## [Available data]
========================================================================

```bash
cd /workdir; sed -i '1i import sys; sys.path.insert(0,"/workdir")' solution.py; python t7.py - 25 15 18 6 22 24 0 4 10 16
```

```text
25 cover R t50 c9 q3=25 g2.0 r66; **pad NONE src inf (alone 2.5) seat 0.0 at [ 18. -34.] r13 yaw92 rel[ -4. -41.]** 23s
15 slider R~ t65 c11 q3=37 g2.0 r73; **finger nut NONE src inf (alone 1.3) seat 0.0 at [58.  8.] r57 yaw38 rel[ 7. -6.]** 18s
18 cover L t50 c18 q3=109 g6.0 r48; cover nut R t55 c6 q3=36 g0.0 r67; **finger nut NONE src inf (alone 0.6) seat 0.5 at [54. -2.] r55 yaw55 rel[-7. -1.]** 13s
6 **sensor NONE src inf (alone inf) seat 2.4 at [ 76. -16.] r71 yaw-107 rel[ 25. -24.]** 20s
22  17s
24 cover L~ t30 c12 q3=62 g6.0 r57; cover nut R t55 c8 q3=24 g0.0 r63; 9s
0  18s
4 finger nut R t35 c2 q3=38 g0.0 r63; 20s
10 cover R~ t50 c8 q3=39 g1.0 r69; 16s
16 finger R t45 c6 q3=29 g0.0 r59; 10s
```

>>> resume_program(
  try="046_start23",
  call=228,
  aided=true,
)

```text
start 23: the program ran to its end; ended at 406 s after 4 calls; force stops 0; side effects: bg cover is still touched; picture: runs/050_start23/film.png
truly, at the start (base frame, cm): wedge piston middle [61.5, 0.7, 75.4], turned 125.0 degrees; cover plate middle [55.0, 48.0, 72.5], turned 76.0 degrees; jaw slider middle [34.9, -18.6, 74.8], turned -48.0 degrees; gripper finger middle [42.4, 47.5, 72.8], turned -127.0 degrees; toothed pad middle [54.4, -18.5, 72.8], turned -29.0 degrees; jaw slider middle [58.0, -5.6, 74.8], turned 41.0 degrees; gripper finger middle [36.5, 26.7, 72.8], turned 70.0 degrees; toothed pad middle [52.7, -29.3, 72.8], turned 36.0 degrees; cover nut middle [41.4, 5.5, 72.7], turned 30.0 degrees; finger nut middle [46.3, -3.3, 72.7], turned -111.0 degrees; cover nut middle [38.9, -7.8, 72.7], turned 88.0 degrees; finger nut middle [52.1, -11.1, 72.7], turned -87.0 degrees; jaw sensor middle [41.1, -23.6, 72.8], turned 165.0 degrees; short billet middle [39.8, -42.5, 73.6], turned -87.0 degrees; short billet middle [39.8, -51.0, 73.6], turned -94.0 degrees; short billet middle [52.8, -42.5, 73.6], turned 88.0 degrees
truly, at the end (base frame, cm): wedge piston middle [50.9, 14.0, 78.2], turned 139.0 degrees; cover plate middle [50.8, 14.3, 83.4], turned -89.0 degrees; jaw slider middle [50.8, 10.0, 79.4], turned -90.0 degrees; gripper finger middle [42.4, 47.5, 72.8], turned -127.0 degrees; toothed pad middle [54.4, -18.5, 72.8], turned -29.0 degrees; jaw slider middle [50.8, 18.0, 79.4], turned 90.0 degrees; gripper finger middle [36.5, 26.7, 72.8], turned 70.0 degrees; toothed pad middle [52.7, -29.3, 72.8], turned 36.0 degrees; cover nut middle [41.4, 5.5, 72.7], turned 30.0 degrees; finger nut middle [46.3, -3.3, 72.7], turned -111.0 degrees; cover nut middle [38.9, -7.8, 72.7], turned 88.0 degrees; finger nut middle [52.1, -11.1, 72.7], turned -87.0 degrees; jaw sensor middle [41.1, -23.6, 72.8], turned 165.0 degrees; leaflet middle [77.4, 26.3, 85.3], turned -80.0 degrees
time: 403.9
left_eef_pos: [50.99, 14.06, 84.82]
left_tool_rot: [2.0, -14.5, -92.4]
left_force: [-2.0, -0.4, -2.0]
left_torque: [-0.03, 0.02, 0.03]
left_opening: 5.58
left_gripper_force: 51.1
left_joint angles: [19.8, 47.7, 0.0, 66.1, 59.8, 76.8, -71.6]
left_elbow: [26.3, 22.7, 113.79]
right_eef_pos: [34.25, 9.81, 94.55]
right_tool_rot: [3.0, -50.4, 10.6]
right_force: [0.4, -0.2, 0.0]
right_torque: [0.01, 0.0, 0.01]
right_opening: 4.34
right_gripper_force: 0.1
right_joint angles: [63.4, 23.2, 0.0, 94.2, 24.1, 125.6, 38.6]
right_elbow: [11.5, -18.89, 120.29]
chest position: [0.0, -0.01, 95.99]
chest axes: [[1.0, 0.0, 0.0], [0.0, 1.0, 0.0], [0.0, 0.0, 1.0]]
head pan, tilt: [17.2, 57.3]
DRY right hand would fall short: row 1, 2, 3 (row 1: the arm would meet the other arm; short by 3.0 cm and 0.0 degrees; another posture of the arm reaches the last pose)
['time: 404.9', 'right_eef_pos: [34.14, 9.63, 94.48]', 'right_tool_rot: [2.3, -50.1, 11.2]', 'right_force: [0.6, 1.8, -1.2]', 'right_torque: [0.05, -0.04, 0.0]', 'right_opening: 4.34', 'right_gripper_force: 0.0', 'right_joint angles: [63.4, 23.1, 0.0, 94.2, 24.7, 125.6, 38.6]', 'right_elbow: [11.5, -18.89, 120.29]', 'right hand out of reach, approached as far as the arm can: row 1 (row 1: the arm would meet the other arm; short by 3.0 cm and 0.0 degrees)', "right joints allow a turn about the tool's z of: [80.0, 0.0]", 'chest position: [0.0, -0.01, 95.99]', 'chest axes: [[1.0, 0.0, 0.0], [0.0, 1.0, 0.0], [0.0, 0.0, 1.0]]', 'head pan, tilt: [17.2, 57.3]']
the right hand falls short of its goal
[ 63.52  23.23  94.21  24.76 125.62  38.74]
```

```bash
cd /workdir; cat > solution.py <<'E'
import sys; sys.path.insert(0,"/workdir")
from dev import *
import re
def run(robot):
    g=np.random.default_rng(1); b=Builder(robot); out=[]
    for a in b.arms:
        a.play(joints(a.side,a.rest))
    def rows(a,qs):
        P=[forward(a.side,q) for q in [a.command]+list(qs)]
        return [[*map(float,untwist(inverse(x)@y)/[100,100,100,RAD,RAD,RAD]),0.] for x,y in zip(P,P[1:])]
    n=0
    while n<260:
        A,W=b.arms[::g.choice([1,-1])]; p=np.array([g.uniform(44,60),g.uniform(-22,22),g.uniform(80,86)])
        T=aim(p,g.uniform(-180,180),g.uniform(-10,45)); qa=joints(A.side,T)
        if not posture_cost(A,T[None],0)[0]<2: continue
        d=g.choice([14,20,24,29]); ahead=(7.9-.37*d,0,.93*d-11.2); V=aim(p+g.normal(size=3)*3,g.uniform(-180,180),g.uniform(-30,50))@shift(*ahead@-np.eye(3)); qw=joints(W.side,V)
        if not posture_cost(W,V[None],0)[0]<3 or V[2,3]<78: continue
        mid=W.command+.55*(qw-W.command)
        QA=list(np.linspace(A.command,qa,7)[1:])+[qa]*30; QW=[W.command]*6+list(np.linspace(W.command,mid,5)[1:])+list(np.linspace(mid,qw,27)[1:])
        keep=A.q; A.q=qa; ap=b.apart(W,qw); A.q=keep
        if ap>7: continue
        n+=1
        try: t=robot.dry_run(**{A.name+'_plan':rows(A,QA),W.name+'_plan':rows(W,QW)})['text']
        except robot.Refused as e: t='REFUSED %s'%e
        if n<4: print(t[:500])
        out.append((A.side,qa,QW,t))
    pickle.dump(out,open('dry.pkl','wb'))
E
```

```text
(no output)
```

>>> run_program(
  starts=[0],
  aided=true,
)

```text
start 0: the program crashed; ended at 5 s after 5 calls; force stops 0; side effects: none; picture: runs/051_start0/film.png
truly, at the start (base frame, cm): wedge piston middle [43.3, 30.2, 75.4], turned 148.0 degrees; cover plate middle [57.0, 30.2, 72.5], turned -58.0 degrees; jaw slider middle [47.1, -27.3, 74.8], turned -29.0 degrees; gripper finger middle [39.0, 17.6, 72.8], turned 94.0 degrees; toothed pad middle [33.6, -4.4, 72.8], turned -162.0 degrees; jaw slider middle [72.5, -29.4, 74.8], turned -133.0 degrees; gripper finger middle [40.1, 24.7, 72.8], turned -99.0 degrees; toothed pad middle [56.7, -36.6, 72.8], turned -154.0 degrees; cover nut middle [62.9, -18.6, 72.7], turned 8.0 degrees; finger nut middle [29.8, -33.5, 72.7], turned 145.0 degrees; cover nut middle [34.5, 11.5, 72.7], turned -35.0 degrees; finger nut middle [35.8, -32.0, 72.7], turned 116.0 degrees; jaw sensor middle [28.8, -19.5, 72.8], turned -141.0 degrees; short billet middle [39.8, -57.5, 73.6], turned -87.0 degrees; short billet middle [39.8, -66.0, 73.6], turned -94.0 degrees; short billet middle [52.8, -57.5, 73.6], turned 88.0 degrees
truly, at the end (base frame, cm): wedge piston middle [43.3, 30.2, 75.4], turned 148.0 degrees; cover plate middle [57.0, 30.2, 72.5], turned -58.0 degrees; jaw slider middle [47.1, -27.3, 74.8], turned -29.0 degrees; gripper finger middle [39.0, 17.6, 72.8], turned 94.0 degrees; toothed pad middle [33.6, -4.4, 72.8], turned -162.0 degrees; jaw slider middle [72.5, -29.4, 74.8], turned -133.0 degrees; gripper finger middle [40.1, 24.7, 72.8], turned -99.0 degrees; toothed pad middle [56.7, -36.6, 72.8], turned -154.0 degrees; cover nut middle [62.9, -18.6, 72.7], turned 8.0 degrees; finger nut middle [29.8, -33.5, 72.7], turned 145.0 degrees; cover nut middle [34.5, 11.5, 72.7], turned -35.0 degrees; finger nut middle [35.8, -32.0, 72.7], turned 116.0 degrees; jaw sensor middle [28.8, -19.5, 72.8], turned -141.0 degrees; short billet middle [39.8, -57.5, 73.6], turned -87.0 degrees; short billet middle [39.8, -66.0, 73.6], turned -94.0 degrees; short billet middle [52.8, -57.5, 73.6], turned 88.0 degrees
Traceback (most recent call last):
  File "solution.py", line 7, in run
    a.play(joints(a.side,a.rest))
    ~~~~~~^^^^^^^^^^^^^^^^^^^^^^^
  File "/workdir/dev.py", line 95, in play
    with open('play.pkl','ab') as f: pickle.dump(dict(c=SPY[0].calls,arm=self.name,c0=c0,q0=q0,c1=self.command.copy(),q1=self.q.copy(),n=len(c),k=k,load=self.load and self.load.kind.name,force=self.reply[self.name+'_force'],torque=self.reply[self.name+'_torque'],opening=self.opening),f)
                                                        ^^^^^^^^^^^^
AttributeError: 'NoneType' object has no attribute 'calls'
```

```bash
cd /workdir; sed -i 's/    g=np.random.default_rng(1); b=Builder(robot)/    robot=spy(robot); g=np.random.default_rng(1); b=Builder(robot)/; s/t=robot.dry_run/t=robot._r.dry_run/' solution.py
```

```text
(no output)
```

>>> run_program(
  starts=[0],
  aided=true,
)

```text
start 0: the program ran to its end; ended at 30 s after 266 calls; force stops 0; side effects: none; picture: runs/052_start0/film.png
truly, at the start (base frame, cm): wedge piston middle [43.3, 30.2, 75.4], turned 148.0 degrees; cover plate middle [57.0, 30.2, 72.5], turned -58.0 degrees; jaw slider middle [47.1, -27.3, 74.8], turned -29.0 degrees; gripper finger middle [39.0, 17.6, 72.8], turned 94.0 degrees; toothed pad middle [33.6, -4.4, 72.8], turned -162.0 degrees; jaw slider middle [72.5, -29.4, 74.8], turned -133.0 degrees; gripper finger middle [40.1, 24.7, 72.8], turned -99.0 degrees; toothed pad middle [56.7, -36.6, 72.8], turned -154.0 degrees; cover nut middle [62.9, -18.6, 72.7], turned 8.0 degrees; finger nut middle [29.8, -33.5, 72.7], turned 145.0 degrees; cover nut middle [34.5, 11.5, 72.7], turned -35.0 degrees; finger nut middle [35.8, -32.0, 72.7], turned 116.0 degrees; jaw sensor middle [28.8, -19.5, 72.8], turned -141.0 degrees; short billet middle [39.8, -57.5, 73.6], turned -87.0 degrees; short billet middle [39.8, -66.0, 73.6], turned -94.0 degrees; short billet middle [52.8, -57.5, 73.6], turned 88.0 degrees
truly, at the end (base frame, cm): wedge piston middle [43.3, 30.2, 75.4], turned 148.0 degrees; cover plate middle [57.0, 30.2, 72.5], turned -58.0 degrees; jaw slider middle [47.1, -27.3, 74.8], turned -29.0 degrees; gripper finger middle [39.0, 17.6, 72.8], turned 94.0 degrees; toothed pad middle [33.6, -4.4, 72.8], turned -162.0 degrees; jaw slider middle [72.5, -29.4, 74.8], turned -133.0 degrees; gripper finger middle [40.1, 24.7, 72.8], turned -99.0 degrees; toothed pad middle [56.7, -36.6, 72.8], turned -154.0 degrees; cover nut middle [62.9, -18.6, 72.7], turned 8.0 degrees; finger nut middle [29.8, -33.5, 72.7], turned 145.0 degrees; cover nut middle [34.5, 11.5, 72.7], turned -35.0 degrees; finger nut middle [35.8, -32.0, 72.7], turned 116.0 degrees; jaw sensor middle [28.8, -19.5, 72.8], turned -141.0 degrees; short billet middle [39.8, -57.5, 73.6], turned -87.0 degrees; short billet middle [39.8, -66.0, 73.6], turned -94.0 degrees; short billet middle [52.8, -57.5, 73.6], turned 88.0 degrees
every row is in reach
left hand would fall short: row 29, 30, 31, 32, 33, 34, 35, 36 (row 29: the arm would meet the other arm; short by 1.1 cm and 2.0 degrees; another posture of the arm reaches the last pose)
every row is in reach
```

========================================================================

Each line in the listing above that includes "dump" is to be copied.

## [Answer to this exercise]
    pickle.dump(out,open('dry.pkl','wb'))
    with open('play.pkl','ab') as f: pickle.dump(dict(c=SPY[0].calls,arm=self.name,c0=c0,q0=q0,c1=self.command.copy(),q1=self.q.copy(),n=len(c),k=k,load=self.load and self.load.kind.name,force=self.reply[self.name+'_force'],torque=self.reply[self.name+'_torque'],opening=self.opening),f)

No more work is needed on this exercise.